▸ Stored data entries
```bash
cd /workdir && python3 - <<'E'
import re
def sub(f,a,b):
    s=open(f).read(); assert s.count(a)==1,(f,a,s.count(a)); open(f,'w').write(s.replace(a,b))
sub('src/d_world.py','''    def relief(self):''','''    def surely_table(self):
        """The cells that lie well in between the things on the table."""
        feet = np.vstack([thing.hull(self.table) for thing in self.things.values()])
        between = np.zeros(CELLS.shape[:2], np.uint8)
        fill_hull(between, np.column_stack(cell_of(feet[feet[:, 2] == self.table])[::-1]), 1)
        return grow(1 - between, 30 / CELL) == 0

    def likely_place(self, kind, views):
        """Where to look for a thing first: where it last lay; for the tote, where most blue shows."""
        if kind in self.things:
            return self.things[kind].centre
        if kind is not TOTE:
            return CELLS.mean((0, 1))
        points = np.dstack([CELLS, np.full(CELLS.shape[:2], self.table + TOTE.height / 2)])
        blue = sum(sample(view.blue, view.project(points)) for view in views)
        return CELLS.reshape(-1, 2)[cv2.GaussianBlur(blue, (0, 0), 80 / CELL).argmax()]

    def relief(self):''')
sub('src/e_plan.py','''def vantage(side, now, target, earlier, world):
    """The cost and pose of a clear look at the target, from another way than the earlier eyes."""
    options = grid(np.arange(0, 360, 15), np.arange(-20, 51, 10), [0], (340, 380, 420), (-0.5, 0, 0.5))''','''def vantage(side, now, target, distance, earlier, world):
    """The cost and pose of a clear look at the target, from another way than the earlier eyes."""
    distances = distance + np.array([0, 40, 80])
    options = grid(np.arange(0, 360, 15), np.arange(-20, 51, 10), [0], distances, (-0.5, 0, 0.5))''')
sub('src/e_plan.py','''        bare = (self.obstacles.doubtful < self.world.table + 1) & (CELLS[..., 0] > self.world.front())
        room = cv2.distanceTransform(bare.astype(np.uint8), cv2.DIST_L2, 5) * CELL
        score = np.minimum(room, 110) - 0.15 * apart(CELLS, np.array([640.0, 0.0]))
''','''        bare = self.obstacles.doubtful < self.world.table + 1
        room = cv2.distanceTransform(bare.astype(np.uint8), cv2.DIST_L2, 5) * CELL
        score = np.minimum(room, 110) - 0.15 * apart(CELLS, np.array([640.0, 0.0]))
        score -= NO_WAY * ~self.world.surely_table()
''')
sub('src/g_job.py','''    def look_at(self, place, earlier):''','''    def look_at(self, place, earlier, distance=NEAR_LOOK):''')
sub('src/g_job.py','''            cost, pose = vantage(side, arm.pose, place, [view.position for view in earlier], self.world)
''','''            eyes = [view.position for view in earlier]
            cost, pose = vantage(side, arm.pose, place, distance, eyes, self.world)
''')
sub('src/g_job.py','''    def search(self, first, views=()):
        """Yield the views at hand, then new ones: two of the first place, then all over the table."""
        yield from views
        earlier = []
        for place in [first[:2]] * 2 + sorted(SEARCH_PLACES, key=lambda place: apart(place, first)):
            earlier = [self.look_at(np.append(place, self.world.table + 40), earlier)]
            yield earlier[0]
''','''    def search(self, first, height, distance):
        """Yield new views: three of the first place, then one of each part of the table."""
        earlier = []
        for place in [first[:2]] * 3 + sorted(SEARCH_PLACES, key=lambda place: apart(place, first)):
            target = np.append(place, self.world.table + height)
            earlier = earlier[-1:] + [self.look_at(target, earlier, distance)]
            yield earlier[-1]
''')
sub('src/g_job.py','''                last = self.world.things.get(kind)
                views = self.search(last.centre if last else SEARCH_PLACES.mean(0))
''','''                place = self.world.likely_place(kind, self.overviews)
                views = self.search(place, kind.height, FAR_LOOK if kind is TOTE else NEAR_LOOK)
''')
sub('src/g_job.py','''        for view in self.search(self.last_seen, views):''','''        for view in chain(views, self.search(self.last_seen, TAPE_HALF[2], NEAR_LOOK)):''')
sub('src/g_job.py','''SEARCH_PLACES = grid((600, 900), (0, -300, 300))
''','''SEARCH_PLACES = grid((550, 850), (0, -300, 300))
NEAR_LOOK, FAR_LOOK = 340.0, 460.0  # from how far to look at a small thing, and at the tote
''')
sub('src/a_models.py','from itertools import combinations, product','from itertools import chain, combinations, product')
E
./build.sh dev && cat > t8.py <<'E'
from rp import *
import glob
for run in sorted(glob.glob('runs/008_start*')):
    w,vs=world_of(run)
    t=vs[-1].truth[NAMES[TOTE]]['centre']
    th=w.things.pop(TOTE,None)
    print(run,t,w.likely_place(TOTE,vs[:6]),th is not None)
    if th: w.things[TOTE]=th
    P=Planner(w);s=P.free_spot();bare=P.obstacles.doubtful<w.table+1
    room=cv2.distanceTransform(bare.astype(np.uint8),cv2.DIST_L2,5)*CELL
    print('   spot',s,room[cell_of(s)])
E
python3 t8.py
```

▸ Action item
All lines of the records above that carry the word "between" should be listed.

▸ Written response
        """The cells that lie well in between the things on the table."""
        between = np.zeros(CELLS.shape[:2], np.uint8)
        fill_hull(between, np.column_stack(cell_of(feet[feet[:, 2] == self.table])[::-1]), 1)
        return grow(1 - between, 30 / CELL) == 0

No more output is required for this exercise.